Donor governments are abandoning commitments and communities around the globe, most famously with the destruction of USAID. It seems like Haiti – having been abandoned sooner – is now through initiatives like the Haiti Community Foundation further along in pointing the way towards what comes next.

Murphy

I have to tell you that actually, as far as I'm concerned, my misery doesn't like company.

In the Global South, the Global Majority, we are used to instability. We're used to working on a shoestring. We're used to trying to figure it out, bleeding for causes, subsidizing whatever project grants get thrown our way without overhead, sleepless nights… We're used to having to worry about relatives being kidnapped.

I think that with USAID overnight pulling the work from Global South countries who were overly and widely dependent on the funding… literally caused the death of hundreds of thousands, but also [meant] losing people, losing organizations, losing their funding, their people losing their jobs, in a context where there is no social protection. We're not talking about the US, where you can get unemployment, or countries in Europe that have even more general social protection.

The global north is experiencing this trauma and the sense of insecurity too and realizing that things have changed overnight… They still talk about transformation, but they are really working on self preservation and survival.

Proximate

What is it that individuals and organizations need to keep in mind at all times that brings them back to cohesion and connection, the translation and bridge building that you do, what's the kind of hallmark that they can grasp on to?

Murphy

One of the things that I've been trying to do through my consulting, through the international networks I'm involved in, is to change the way people interact with each other. Because you have the Global North mentality, that you have to keep your distance. You have to be professional. What does it mean? How can you really build a movement, and how can you really come together and make significant changes if you don't know about each other, or can you trust each other if you don't share some valuable parts of yourself?

Proximate

What recommendations do you have for funders or other organizations trying to engage with communities on equitable and equal terms?

Murphy

We cannot get away from building networks of networks. Global North organizations have gotten very good at doing that, but then most of the time, they're very wary of this entire process of decolonization. So they hang on to the power.

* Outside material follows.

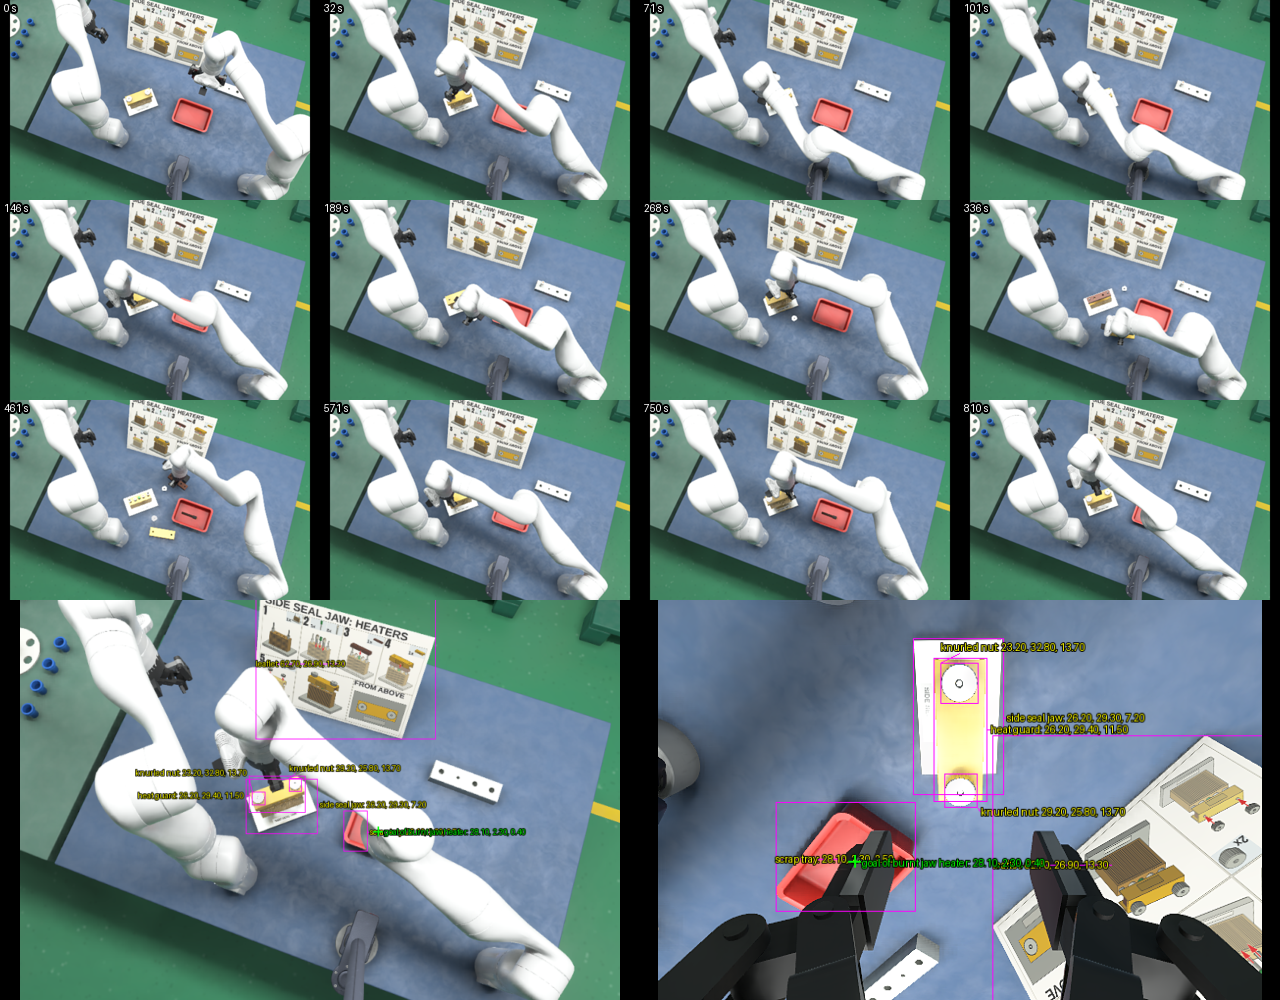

[But] it's probably one of the most critical pieces of work that they could fund if you really want to build a nation, if you really want to build a country's ecosystem, if you really want to build connections within the global majority. You provide the time and the space, as opposed to having people who are already exhausted and under capitalized…do this work.
There is a short story – it's not even a story, because it's extremely brief–  where this young woman basically says to an elder, “Father, what about the others?” And the elder responds, “there are no others.”